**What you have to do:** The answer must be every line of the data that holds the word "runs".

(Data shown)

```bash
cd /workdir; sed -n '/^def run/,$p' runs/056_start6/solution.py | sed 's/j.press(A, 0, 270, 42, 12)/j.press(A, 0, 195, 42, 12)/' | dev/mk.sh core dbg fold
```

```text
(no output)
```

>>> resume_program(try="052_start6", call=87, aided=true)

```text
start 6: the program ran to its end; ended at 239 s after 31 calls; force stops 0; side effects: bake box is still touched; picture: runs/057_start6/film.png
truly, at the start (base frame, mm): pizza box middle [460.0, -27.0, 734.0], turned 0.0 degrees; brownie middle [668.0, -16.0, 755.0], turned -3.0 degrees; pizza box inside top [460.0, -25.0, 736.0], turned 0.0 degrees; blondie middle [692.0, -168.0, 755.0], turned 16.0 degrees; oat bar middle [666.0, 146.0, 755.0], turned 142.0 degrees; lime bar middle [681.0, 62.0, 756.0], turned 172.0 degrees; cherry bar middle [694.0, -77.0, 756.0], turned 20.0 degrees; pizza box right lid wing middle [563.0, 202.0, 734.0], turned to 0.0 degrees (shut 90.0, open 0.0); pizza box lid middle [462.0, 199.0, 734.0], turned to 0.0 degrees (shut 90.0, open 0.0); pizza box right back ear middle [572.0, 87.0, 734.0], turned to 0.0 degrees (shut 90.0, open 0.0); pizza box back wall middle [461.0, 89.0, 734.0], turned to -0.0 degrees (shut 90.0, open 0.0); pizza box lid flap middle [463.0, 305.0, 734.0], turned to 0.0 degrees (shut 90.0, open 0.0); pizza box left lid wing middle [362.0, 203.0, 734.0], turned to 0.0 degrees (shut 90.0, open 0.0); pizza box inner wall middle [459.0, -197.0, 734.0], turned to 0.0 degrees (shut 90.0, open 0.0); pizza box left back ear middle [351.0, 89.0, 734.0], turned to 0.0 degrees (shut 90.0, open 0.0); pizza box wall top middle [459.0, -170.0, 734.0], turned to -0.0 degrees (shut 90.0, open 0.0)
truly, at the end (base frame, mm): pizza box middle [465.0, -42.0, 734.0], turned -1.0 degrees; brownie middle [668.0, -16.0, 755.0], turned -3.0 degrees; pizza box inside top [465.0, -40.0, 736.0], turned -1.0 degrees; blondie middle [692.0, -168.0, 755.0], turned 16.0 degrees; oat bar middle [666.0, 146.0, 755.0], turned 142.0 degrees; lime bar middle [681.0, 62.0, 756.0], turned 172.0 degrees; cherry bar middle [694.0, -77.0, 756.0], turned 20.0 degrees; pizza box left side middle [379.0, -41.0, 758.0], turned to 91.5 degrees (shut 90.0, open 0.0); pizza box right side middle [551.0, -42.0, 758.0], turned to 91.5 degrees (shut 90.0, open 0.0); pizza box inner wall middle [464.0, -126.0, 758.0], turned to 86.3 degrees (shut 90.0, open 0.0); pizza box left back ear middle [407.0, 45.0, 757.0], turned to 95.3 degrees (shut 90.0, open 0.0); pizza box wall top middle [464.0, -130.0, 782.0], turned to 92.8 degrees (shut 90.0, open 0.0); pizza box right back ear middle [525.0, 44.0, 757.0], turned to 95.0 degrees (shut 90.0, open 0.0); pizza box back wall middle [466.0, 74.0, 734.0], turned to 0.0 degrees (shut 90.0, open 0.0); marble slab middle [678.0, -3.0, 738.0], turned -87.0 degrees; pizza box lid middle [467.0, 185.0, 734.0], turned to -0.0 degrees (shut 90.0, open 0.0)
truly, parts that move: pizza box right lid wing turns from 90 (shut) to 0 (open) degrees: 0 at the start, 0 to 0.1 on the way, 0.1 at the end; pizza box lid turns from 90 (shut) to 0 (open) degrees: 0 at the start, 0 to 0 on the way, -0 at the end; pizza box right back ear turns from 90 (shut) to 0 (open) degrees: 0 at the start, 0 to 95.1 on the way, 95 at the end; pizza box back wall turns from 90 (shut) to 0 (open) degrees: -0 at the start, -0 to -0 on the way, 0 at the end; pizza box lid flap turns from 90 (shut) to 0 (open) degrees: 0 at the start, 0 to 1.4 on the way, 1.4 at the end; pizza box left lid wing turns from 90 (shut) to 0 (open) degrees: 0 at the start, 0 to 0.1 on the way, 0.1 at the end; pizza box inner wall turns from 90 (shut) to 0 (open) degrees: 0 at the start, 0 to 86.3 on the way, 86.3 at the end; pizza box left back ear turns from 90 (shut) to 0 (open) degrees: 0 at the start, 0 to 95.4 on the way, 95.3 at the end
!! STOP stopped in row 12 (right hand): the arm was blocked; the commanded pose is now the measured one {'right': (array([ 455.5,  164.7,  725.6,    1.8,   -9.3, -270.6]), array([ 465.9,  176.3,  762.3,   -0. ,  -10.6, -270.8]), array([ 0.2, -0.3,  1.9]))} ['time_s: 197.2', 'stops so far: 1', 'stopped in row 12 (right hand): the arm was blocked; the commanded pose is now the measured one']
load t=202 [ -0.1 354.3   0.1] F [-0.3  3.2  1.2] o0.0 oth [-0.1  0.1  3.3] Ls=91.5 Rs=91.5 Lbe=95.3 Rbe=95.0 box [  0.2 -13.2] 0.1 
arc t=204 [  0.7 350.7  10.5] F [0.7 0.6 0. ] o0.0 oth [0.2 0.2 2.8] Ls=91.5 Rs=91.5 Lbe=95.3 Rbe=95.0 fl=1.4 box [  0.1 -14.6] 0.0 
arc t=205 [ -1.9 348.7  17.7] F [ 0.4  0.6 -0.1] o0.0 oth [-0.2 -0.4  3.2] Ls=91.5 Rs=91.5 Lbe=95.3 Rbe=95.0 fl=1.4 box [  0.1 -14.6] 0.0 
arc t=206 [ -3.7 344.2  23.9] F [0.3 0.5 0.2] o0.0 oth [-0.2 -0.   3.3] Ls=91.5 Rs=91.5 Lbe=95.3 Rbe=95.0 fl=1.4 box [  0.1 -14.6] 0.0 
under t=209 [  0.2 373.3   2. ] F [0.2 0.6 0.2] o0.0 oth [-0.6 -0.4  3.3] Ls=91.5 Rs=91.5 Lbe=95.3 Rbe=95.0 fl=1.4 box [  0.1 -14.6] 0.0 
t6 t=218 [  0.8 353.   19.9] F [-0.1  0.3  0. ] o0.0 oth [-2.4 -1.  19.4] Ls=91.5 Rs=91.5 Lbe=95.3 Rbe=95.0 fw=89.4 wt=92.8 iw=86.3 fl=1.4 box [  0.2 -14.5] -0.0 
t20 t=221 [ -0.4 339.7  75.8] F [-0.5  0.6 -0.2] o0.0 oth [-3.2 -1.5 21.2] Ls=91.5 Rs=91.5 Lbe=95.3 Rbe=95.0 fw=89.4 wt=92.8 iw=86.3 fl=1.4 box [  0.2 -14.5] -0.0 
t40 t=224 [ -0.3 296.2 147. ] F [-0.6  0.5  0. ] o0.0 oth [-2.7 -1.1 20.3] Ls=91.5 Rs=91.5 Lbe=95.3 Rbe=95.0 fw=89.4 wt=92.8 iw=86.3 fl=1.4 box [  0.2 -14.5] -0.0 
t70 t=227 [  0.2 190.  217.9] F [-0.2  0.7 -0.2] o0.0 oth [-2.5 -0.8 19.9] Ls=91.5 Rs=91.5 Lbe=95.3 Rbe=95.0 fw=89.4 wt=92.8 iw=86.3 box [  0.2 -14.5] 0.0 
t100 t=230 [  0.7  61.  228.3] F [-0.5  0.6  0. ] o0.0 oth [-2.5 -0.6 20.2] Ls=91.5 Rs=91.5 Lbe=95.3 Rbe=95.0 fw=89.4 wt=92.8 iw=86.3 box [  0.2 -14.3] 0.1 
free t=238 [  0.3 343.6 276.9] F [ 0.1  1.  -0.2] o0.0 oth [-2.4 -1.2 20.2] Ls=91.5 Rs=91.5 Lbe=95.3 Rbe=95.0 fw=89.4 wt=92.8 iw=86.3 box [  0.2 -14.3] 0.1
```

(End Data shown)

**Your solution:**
cd /workdir; sed -n '/^def run/,$p' runs/056_start6/solution.py | sed 's/j.press(A, 0, 270, 42, 12)/j.press(A, 0, 195, 42, 12)/' | dev/mk.sh core dbg fold
start 6: the program ran to its end; ended at 239 s after 31 calls; force stops 0; side effects: bake box is still touched; picture: runs/057_start6/film.png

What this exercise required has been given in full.